Study Supports Using the Toilet Training Method that Works for You
For a lot of parents, toilet training is an early focus of worry about inflicting psychological harm on a child. Everyone, it seems, has an opinion about how to accomplish human housebreaking, and all the things that can go wrong if you don’t do it their way. But relief is in sight: A recent study published in Clinical Pediatrics concludes that a kid’s urinary accidents are unrelated to the method his or her parents use for toilet training.
But they do recommend starting toilet training sooner rather than later.
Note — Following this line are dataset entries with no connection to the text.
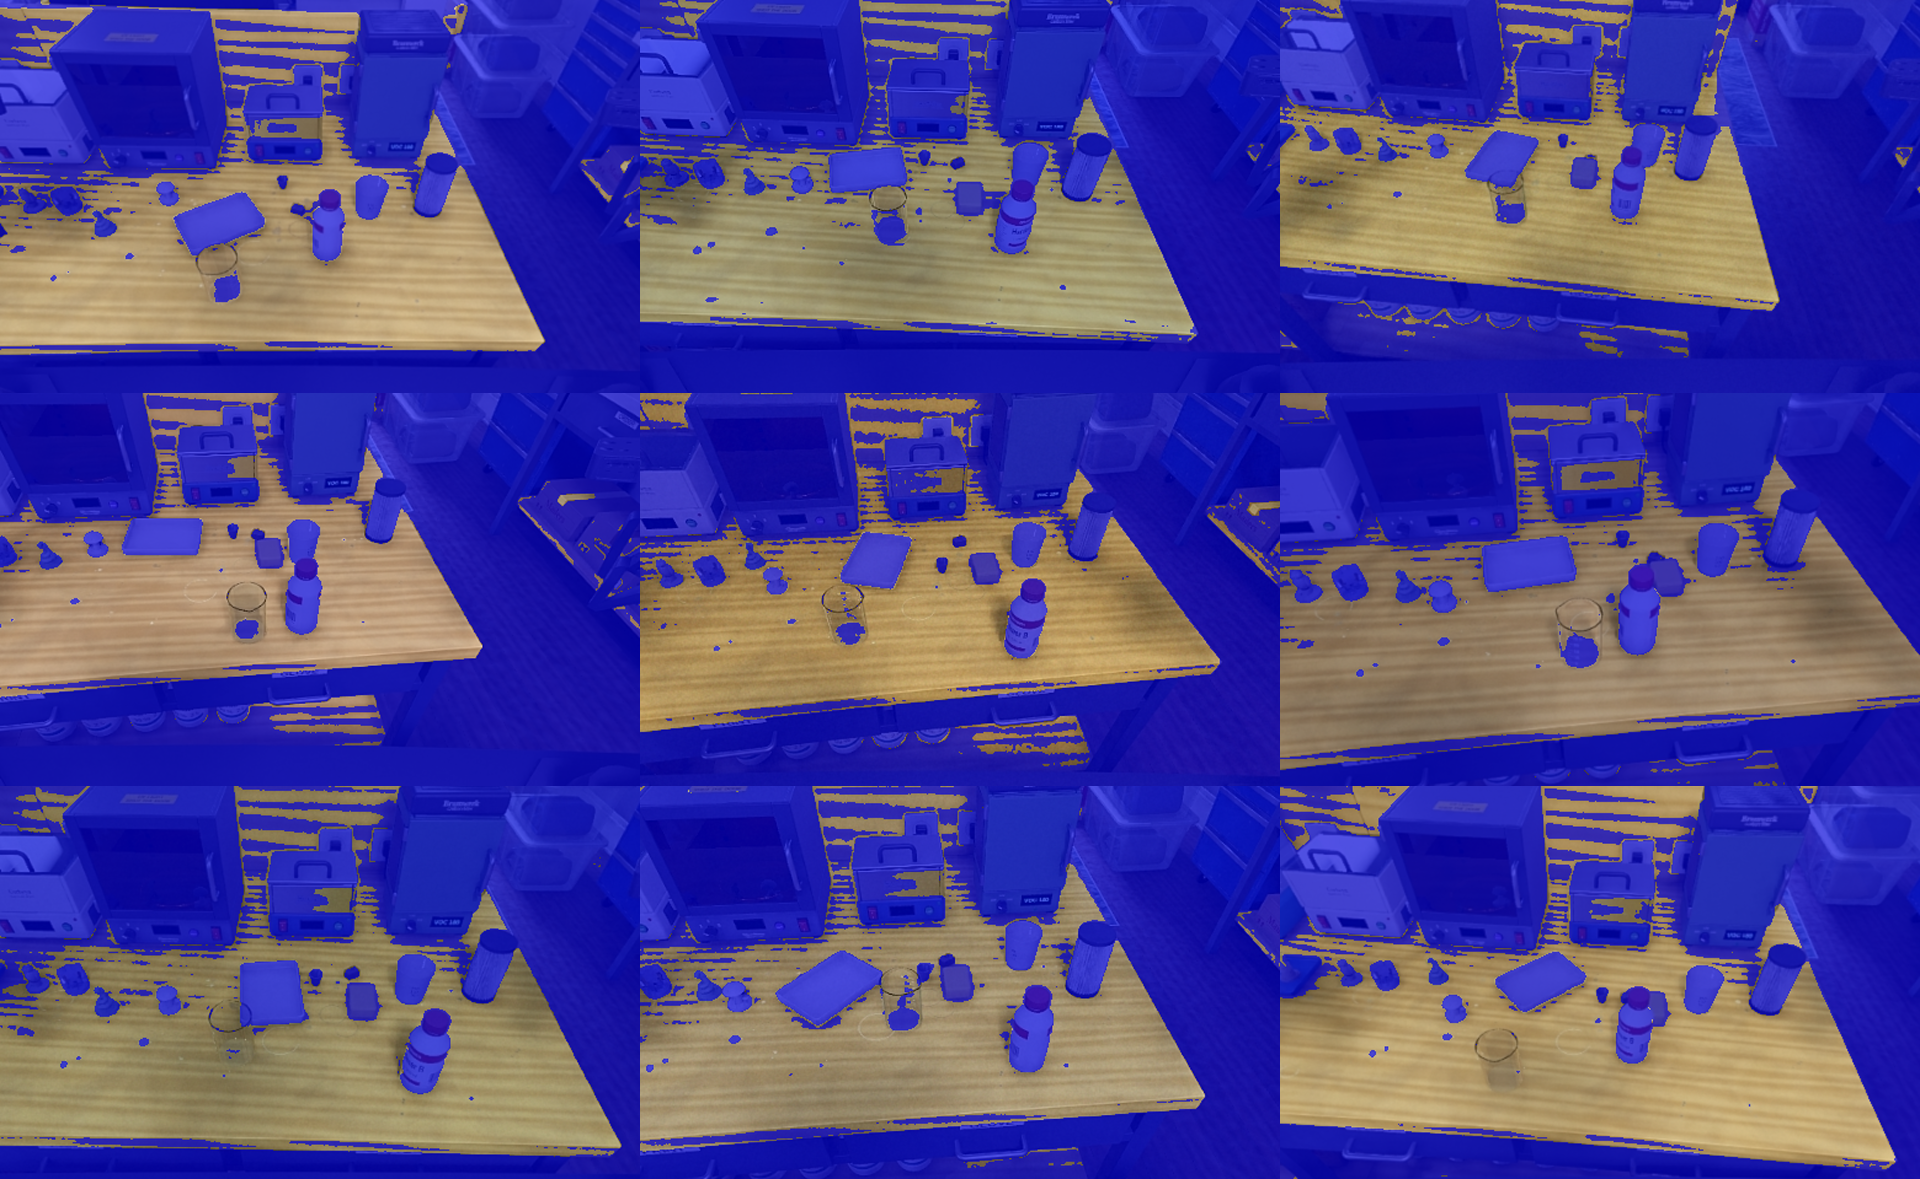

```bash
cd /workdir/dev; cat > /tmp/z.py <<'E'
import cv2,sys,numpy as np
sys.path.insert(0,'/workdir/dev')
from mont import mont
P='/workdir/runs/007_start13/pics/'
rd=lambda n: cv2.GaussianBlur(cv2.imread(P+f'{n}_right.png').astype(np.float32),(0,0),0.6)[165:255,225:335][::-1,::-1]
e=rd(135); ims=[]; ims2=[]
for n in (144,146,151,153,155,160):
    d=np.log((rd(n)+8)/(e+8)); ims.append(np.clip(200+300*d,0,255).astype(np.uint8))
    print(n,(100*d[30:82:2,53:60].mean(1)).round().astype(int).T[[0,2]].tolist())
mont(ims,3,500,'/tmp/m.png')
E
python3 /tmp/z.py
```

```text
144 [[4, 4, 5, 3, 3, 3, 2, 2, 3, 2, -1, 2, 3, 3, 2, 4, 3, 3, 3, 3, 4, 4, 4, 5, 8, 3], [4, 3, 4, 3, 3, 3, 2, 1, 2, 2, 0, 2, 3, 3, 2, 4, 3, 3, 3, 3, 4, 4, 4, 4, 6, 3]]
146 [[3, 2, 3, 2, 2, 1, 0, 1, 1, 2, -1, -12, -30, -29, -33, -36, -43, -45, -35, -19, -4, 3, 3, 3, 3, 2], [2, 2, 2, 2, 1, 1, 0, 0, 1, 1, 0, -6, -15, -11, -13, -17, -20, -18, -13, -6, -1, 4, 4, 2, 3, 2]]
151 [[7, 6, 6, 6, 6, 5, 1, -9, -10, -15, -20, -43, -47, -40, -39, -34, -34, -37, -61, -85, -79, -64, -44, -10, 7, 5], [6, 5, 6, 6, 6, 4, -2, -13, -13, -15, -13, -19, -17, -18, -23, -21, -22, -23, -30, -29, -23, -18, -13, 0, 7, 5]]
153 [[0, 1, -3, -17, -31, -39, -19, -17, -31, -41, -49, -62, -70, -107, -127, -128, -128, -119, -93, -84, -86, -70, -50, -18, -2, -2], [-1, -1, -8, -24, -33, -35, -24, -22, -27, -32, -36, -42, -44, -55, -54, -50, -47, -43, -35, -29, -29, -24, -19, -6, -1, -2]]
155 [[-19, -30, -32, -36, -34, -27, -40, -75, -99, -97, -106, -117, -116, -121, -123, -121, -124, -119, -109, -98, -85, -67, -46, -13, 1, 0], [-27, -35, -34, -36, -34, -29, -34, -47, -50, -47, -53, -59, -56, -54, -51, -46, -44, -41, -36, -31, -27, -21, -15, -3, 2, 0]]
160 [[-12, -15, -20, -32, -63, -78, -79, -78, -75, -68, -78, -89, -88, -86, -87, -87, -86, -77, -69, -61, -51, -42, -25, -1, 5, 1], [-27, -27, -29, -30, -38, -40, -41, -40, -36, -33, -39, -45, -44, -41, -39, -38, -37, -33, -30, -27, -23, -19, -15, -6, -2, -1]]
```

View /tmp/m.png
“Our study,” the authors wrote, “showed that the method used for toilet training had no association with the development of dysfunctional voiding symptoms. This information may be helpful for parents of children with dysfunctional voiding who feel guilty for using the wrong training method. Further research should be conducted to [refine] the toilet training methods in order to find any significant difference, but as of now, parent-oriented and child-oriented toilet training should be considered equally effective.”
The researchers also concluded that earlier toilet training, between the ages of 24 and 32 months, is more important for reducing the risk of urinary concerns that whatever method parents use.
According to the study, children undergo toilet training at a later age now than in the past. In 1980, the average age was 25 to 27 months; in 2003, it was 36.8 months. Some studies have indicated that the later age has a negative impact, that late toilet training might be more difficult for parents because the child is more likely to resist their efforts to train. That can cause problems, such as constipation, daytime accidents (a “voiding dysfunction”) and infection.
One recent study showed that children with symptoms of voiding dysfunction (which also includes the frequent or urgent need to urinate) were toilet trained later than children who didn’t have these problems. But the delay can have a benefit—it produced the toilet training approach that follows a child’s readiness to participate rather than forced learning.
The study defines two broad categories of toilet training—parent-oriented and child-oriented. The former was more common before 1960; it supports early toilet training with firm parental direction, often using rewards to support the desired result and punishments or withdrawal of positive reinforcement to negatively reinforce accidents. The child-oriented approach is when a kid shows interest and willingness to learn to use the toilet, generally around 18 months of age or later. It praises success and avoids punishment. Both methods have myriad modifications, though, that might include rewards or the withdrawal of rewards to encourage kids to get with it.
The new study followed 215 children ages 4 to 12. Both genders were represented. Parental reports and medical examinations were included. The study compared the methods of training in two groups. The control group of 147 subjects had no urinary problems after training was completed. The other group of 58 subjects showed voiding dysfunction.
No association was found between the method used and urinary symptoms that may have followed training.
“Our study reveals that the decades of debate about the preferred method of training was not based on scientific evidence, but rather expert opinion,” said the lead researcher. “The evidence presented in our research should help ease parents’ concerns that if their child has urinary difficulties, it might be the result of incorrect training or the training method chosen. It isn’t.”